Le reporter et le cliché “d’espionnage”
La présence d’un reporter dans certaines localités provoque généralement des suspicions et est tout simplement assimilé à un acte d’espionnage. Et s’ensuivent des interpellations et des gardes-à-vues. Plusieurs journalistes ont vécu de telles situations alors qu’ils étaient en reportage dans la partie septentrionale du Bénin. C’est le cas de Flore Nobime et Olivier van Beemen dont les témoignages vous sont livrés en annexe de ce texte. Le cauchemar, puisqu’il n’y a pas un autre nom pour le désigner, vécu par ma consoeur Flore Nobime et mon confrère Olivier van Beemen n’est pas un cas isolé. Plusieurs autres reporters ont subi le même traitement de la part des agents de sécurité. Le cas d’Emilien David est encore frais dans les mémoires.
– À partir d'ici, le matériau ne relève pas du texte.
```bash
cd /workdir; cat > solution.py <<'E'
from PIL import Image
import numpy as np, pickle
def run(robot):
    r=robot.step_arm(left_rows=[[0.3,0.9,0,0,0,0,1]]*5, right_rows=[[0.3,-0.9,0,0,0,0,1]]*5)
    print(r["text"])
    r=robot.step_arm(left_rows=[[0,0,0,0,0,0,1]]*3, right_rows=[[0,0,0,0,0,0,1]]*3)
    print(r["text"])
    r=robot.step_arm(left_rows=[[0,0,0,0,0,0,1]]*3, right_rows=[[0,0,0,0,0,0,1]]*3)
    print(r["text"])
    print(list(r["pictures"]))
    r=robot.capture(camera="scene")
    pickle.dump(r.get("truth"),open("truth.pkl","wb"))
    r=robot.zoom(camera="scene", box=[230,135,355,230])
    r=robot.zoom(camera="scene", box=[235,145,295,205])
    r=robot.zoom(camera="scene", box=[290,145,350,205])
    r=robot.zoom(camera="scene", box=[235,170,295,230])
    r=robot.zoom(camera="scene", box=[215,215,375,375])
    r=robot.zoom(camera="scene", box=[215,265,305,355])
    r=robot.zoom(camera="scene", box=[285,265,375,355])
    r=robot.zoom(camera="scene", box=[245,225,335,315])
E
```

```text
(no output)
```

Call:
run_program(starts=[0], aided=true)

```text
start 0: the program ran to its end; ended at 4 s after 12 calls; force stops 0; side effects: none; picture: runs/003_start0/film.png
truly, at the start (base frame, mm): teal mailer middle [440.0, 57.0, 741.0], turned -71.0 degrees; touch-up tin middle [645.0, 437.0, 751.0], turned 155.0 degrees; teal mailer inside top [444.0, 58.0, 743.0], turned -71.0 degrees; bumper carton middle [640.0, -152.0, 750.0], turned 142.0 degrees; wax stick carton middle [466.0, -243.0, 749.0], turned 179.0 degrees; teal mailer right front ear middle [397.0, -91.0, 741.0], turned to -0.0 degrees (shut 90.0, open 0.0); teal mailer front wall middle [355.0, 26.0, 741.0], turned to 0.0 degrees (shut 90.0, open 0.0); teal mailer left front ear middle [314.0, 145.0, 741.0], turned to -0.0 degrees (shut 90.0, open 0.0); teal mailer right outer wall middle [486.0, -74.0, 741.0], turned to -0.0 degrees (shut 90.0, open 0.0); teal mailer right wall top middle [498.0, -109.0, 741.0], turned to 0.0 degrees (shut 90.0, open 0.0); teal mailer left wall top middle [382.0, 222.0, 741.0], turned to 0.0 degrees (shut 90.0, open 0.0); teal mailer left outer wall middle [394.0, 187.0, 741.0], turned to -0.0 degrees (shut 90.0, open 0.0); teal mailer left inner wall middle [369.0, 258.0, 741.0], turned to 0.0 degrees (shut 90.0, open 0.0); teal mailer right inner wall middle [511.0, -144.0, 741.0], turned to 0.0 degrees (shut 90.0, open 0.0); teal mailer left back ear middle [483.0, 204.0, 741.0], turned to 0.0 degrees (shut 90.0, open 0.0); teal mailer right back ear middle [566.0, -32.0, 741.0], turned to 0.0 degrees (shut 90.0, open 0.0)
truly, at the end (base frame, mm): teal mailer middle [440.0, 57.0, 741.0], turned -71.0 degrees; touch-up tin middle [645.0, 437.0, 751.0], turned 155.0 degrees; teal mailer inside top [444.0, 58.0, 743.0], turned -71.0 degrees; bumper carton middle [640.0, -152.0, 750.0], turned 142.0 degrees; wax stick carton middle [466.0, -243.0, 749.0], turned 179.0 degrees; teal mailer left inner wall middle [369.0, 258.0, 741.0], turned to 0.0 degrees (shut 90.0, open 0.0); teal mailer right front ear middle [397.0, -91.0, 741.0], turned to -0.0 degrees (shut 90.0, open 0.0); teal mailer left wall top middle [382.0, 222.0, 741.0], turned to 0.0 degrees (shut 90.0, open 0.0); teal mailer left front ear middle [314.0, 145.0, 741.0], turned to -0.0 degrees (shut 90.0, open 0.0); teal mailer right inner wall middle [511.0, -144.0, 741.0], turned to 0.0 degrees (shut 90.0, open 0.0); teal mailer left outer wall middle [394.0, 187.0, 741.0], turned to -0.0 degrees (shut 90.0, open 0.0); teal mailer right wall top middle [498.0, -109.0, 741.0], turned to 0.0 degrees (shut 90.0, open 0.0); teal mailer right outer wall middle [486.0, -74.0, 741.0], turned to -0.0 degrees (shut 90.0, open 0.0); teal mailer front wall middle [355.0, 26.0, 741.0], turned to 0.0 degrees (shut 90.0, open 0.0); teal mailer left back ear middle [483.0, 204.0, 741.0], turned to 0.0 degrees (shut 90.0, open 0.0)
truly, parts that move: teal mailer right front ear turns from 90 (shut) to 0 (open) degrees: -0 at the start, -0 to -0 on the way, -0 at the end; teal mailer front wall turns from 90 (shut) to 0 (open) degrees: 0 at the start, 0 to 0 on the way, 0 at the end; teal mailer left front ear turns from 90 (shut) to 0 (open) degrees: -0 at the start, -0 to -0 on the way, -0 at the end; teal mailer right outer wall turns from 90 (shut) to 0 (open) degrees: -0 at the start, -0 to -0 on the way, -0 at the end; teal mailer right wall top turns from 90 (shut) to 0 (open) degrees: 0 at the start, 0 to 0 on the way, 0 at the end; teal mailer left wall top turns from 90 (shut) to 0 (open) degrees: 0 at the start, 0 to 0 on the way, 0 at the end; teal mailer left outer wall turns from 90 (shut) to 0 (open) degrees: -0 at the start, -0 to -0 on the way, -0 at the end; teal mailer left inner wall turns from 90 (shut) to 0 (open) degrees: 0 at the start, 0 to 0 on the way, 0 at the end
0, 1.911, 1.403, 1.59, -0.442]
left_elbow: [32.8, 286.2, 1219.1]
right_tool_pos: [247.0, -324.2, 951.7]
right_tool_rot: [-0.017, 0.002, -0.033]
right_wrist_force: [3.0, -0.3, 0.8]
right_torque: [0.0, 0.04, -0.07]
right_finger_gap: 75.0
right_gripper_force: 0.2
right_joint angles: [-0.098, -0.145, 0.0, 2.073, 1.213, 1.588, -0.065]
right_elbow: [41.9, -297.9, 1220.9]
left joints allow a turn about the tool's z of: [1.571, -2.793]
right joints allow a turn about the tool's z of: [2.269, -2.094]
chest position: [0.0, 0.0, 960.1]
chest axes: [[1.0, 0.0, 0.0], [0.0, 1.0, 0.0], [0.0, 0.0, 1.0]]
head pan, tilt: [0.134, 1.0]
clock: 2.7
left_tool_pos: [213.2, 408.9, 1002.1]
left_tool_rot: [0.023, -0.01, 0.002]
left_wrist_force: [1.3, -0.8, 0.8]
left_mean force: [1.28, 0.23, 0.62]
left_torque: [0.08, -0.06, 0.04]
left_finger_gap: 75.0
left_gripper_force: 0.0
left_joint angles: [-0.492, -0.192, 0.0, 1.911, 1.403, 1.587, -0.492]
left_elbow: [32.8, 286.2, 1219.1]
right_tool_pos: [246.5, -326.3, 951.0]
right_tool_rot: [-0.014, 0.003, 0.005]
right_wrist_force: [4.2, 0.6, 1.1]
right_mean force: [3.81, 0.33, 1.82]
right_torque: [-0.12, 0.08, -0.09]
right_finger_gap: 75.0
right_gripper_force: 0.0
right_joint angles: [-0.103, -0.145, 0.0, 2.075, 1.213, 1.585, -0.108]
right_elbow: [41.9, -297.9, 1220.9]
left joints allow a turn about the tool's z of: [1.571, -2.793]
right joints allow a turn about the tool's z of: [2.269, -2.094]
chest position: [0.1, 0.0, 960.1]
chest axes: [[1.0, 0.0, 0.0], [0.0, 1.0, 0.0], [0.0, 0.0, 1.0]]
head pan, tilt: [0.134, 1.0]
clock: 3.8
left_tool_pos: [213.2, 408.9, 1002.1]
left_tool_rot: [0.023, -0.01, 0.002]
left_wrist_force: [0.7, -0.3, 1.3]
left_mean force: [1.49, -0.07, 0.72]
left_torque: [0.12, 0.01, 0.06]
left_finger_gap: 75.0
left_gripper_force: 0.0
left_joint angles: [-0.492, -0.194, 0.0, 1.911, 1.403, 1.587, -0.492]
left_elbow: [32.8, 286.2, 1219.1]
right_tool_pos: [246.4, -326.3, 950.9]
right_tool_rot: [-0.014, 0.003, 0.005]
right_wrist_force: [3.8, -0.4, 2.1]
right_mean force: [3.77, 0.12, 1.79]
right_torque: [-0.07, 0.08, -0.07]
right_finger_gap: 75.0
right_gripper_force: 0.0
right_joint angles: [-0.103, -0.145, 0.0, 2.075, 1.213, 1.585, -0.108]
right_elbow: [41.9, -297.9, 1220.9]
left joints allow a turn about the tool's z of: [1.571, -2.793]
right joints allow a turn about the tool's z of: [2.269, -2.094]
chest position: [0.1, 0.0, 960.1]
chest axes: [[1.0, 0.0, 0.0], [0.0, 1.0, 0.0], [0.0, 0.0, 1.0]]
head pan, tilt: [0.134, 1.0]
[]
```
Privé de sa liberté le dimanche 9 octobre 2022, le correspondant au Bénin de TV5 Monde a passé plusieurs heures à la Brigade Criminelle avant d’être relâché plus tard, après son audition le 10 octobre à la Cour de Répression des Infractions Economiques et de Terrorisme, (Criet). Avant lui, trois autres journalistes qui ont tenté d’enquêter sur la situation dans le nord ont été interpellés et placés en garde à vue assortie d’une saisie temporaire de leur matériel de travail.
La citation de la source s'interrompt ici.